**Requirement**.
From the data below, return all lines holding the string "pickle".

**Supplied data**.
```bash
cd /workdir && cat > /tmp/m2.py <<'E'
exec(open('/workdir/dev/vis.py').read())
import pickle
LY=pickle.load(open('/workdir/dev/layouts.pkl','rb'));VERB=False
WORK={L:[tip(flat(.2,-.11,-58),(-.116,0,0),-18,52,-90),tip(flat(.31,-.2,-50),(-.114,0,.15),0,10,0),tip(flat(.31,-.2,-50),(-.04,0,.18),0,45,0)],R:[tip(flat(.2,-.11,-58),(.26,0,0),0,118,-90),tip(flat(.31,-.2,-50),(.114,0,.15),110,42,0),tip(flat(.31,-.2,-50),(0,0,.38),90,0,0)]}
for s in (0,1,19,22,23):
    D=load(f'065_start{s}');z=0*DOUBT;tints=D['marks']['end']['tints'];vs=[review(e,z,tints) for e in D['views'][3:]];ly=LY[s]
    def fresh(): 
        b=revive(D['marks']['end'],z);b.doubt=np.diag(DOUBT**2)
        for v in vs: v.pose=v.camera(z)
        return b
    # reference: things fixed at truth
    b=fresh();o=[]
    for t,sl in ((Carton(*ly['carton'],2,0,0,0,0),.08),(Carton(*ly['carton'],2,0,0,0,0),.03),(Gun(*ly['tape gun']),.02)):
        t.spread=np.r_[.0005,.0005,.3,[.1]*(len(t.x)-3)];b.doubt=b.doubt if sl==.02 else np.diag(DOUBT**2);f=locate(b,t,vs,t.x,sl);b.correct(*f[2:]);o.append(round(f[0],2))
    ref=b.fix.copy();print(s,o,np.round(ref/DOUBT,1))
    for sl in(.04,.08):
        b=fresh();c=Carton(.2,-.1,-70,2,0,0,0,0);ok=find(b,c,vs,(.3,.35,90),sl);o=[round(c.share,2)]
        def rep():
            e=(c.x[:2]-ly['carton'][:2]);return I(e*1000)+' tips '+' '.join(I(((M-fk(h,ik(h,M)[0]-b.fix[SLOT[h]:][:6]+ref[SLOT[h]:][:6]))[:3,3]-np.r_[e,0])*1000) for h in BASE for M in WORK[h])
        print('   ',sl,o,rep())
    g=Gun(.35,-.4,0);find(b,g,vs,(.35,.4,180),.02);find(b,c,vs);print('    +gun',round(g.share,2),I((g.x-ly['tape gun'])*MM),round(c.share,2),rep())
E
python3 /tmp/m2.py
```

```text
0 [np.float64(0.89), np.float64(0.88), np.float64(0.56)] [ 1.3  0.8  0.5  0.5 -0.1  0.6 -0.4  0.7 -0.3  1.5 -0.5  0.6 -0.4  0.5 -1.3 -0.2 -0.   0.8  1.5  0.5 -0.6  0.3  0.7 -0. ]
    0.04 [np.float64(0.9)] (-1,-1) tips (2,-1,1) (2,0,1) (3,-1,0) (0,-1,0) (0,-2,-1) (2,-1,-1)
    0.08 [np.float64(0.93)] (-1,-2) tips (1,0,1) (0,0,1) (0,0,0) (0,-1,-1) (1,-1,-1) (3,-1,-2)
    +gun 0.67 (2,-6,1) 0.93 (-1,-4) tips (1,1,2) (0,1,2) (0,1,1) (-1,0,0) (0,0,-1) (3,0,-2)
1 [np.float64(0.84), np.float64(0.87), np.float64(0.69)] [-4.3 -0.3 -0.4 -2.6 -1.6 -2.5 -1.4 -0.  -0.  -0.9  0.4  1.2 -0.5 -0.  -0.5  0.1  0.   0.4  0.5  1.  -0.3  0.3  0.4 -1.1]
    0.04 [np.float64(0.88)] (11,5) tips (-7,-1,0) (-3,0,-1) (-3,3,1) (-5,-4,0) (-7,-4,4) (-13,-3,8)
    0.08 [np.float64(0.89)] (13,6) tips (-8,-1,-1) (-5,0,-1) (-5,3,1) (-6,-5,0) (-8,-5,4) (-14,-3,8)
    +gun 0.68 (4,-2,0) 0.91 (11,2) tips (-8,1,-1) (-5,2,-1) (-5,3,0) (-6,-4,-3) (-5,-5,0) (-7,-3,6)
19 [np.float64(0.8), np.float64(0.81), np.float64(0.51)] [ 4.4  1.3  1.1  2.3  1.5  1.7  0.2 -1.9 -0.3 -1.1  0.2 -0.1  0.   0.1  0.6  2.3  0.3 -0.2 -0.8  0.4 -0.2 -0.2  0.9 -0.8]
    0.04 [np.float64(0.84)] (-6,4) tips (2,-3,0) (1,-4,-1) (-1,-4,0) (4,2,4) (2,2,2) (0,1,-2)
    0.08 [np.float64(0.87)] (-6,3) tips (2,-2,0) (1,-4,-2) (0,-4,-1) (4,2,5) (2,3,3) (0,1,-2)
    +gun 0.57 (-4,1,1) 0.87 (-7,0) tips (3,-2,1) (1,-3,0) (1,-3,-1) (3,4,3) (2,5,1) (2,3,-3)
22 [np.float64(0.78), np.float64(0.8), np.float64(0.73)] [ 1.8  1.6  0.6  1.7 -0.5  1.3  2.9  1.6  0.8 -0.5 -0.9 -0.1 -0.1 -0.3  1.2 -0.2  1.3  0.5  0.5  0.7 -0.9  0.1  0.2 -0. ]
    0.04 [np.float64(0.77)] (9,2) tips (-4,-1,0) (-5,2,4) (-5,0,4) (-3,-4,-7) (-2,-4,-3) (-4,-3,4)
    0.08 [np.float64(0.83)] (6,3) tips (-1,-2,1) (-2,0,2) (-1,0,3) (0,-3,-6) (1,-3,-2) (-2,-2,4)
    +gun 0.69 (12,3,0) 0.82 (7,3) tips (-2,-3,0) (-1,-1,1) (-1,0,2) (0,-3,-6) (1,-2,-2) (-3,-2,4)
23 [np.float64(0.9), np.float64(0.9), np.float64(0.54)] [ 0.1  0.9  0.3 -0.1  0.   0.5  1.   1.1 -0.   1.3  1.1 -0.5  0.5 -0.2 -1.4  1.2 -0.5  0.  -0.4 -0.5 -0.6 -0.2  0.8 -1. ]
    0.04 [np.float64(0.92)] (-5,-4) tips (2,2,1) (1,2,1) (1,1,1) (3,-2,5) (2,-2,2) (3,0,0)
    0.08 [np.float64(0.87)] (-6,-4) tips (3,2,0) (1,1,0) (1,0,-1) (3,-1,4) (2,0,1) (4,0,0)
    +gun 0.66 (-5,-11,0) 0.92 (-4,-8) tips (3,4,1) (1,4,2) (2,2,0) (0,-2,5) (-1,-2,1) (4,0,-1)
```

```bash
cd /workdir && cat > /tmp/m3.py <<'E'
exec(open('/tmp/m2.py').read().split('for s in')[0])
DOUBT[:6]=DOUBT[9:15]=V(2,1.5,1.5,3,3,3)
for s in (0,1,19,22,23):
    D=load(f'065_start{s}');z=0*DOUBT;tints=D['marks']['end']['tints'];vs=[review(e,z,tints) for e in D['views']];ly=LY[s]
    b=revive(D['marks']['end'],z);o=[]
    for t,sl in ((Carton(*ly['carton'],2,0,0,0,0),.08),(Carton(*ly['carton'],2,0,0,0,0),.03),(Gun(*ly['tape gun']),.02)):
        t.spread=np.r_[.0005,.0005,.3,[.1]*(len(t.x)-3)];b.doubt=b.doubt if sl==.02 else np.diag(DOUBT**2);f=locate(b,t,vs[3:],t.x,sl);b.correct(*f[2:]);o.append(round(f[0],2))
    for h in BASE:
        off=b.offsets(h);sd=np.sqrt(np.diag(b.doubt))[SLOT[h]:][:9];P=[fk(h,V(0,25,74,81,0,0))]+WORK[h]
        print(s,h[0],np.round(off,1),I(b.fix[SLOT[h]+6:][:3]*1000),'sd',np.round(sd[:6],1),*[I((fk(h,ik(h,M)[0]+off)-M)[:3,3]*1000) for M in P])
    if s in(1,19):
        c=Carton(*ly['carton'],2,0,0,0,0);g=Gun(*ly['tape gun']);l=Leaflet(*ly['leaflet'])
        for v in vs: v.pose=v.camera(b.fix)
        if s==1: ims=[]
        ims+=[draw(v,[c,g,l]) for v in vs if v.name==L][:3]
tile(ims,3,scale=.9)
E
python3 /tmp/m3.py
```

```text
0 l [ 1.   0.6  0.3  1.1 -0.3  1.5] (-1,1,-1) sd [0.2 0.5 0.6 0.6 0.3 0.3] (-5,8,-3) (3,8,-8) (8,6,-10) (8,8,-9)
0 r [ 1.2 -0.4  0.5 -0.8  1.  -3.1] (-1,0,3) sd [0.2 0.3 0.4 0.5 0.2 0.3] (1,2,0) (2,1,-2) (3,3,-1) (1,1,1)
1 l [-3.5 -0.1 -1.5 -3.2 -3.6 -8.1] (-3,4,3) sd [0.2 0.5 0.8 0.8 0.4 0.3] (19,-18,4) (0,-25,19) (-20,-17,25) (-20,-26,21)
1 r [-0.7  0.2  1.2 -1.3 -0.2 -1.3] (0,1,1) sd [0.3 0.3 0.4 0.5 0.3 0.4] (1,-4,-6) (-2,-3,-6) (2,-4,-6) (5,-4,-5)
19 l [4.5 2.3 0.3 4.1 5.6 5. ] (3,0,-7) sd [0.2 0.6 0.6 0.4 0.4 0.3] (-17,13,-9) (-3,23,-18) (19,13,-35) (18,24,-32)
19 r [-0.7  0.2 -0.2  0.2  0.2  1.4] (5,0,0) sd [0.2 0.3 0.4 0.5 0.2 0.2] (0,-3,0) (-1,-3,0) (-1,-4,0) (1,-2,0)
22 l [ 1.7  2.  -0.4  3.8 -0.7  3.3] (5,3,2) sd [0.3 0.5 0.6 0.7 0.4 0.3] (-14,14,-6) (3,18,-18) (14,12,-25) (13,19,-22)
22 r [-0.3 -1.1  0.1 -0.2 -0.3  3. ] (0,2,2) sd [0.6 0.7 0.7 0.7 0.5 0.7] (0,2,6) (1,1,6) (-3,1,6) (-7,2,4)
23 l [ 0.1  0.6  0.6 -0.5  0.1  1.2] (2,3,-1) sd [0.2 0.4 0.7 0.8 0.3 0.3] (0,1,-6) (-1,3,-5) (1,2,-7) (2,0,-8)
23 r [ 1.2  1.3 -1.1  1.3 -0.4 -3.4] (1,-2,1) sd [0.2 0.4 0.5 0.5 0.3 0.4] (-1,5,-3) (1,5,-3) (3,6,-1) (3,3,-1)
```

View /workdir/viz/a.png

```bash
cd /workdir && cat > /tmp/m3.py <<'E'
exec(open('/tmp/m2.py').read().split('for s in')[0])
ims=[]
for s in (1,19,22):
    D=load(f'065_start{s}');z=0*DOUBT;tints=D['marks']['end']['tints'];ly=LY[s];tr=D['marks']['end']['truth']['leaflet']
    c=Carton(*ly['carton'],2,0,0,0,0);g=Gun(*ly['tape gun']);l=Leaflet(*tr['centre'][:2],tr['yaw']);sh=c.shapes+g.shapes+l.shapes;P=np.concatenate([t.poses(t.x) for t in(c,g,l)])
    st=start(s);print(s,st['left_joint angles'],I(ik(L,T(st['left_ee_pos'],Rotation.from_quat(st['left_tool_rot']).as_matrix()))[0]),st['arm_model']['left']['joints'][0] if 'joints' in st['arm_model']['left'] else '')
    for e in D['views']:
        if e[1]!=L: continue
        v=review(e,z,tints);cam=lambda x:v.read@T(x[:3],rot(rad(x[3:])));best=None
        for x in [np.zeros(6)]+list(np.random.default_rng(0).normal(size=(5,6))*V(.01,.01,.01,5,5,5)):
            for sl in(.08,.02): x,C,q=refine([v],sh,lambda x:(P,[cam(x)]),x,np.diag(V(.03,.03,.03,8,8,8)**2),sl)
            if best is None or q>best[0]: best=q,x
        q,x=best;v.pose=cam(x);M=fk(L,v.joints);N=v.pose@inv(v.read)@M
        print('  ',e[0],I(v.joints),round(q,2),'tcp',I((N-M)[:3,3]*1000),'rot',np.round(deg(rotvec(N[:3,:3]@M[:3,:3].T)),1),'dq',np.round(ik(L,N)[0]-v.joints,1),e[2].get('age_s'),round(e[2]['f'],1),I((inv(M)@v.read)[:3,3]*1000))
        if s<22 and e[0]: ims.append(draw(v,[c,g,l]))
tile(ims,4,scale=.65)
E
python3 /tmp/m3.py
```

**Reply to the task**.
import pickle
LY=pickle.load(open('/workdir/dev/layouts.pkl','rb'));VERB=False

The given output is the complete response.